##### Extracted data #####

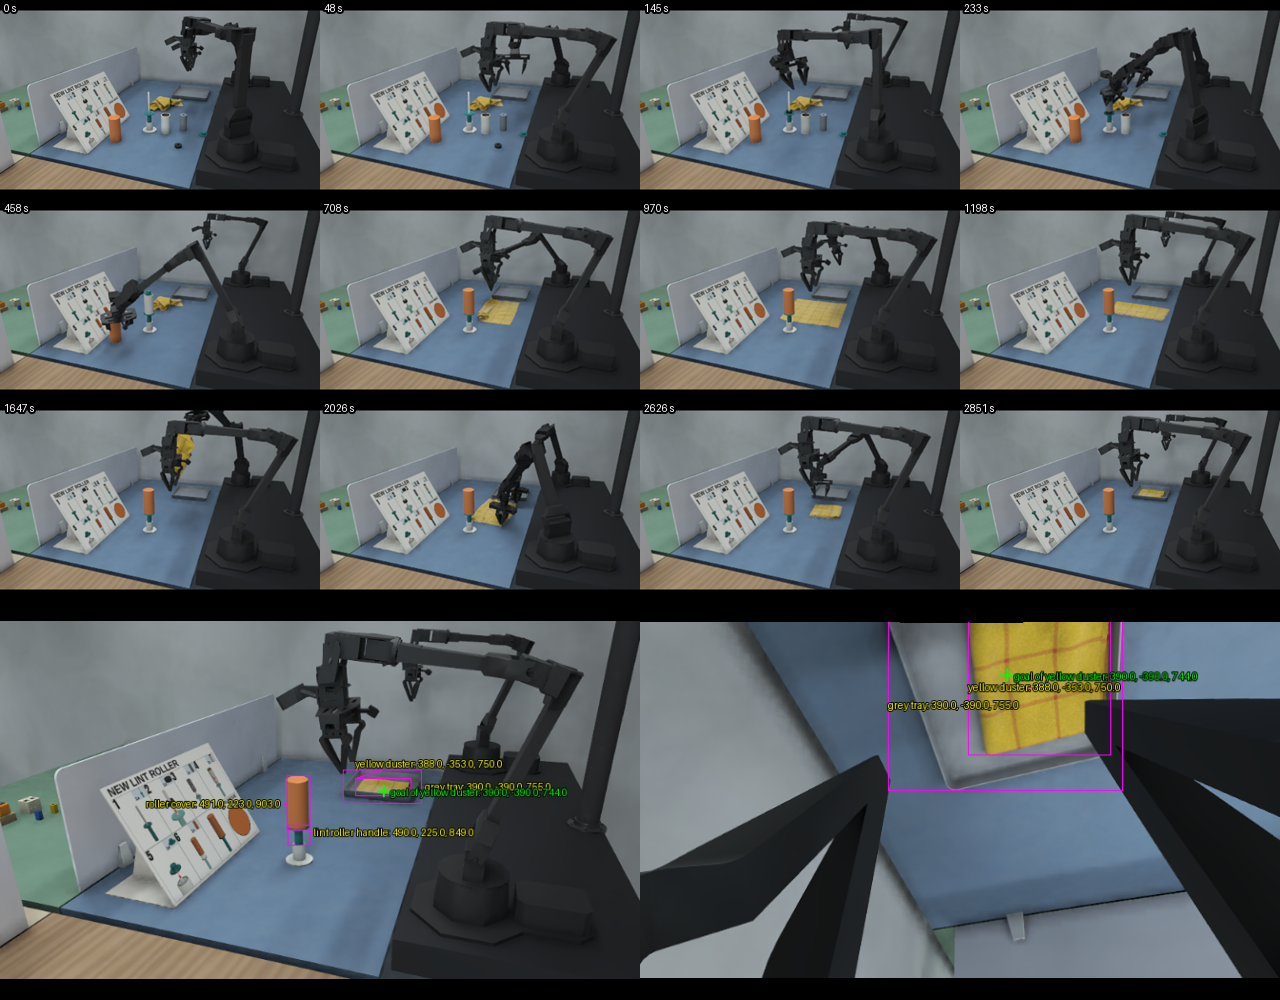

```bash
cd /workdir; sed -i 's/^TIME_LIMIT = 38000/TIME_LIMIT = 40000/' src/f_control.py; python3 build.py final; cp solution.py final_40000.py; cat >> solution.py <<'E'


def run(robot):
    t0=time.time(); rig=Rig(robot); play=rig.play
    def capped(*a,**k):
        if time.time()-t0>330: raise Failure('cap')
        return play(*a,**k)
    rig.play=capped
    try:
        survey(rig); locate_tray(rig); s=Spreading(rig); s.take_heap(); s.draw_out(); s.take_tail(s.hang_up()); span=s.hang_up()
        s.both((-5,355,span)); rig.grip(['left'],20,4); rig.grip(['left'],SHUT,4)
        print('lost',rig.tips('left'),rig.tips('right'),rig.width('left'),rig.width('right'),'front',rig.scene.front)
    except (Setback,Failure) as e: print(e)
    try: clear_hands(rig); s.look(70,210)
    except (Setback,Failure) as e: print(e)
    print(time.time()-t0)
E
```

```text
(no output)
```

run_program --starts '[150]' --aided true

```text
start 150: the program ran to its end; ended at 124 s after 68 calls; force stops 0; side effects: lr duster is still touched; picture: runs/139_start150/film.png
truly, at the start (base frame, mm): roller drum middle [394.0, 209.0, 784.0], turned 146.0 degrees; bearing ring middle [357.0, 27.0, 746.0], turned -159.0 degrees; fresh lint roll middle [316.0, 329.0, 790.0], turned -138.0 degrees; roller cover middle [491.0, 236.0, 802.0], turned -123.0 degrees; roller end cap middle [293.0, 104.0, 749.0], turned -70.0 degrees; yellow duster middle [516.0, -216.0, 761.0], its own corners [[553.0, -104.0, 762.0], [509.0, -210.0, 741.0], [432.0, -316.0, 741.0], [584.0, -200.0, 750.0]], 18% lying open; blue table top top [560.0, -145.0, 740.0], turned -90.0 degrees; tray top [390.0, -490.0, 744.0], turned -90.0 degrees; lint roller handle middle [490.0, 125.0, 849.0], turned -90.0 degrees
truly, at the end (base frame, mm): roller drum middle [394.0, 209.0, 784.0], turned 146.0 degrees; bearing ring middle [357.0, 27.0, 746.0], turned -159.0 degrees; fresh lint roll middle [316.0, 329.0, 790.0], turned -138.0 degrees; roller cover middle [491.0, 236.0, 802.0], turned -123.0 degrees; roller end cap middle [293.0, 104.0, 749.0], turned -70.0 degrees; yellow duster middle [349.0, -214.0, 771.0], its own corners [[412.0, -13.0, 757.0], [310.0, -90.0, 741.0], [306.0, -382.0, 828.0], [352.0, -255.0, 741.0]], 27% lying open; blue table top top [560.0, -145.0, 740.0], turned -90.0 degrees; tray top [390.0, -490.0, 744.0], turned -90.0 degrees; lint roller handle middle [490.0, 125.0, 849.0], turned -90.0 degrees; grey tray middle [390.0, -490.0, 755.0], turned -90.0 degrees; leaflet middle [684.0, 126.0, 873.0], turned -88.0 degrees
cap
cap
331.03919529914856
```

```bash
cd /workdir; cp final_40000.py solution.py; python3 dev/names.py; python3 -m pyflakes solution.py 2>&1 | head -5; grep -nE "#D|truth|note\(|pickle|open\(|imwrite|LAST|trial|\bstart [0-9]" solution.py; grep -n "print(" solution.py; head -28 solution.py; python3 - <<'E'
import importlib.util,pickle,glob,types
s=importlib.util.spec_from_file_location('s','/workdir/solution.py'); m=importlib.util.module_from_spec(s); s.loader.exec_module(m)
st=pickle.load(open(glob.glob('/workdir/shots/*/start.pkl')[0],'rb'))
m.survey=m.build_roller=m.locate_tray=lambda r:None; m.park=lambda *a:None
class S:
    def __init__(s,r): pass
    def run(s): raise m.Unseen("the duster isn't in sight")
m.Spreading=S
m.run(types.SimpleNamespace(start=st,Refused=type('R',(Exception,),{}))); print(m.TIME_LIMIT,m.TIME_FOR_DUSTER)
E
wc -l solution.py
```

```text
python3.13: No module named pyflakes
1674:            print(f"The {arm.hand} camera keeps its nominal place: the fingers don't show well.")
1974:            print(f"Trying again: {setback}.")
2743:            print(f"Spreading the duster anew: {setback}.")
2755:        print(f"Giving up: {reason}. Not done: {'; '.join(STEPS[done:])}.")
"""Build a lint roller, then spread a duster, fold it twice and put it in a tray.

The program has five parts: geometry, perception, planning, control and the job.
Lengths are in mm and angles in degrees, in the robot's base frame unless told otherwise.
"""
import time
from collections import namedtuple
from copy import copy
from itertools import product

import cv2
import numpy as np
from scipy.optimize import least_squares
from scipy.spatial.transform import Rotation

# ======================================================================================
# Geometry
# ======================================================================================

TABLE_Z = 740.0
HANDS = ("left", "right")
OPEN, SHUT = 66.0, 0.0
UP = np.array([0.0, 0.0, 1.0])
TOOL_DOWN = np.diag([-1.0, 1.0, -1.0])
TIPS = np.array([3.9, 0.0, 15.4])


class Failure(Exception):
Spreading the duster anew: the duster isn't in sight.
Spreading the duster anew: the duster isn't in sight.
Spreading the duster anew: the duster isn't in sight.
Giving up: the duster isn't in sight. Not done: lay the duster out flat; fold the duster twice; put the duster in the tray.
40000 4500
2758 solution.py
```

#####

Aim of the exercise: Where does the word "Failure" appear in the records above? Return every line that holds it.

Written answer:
        if time.time()-t0>330: raise Failure('cap')
    except (Setback,Failure) as e: print(e)
    except (Setback,Failure) as e: print(e)
class Failure(Exception):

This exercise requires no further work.